Question

A particle of mass $2\text{kg}$ moving with a velocity of $3\text{m/s}$ is acted upon by a force which changes its direction of motion by an angle of ${90}^{\circ }$ without changing its speed.
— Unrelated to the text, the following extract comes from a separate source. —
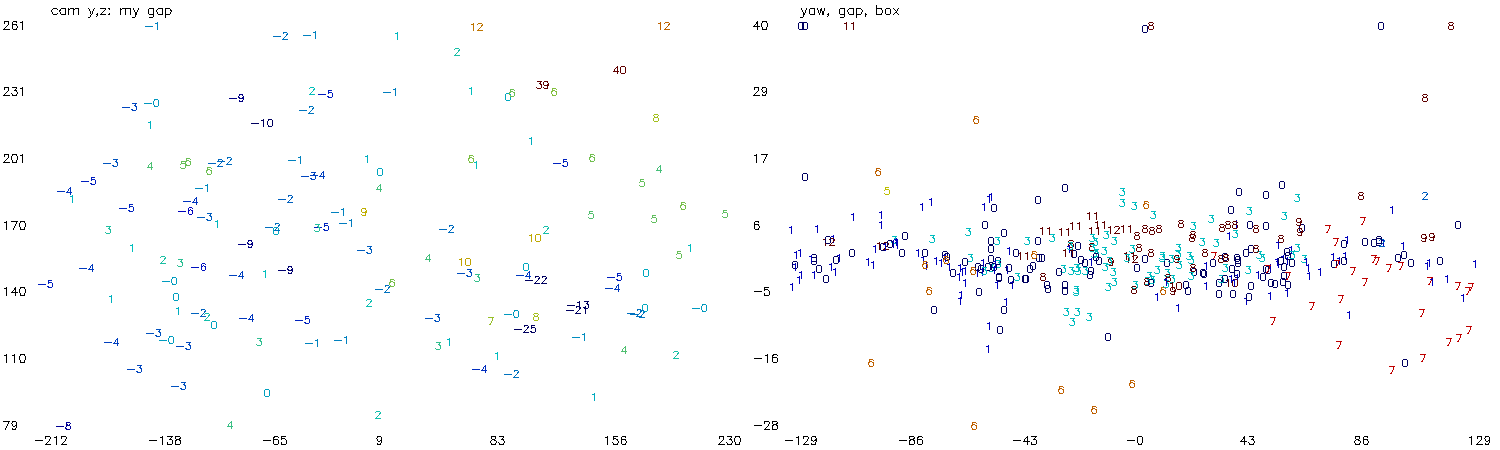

What is the magnitude of impulse experienced by the particle?

• A. $6\text{N-s}$
• B. $2\text{N-s}$
• C. $3\sqrt{2}\text{N-s}$
• D. $6\sqrt{2}\text{N-s}$

Answer 1

The correct option is D $6\sqrt{2}\text{N-s}$

Given $m=2\text{kg}$ is the mass of the particle.
Let initial momentum $\overrightarrow{p_1}=m{v}_1\hat{i}$
$\overrightarrow{p_1}=2\times 3\hat{i}=6\hat{i}$
Final momentum $\overrightarrow{p_2}=m{v}_2\hat{j}$
$\overrightarrow{p_2}=2\times 3\hat{j}=6\hat{j}$
From impulse-momentum theorem:
$\overrightarrow{J}=m\Delta \overrightarrow{v}=\Delta \overrightarrow{p}$
$=\overrightarrow{p_2}-\overrightarrow{p_1}$
$=6\hat{j}-6\hat{i}$

Thus, magnitude of impulse experienced by the particle is:
$\therefore |\overrightarrow{J}|=\sqrt{6^2+6^2}=6\sqrt{2}\text{N-s}$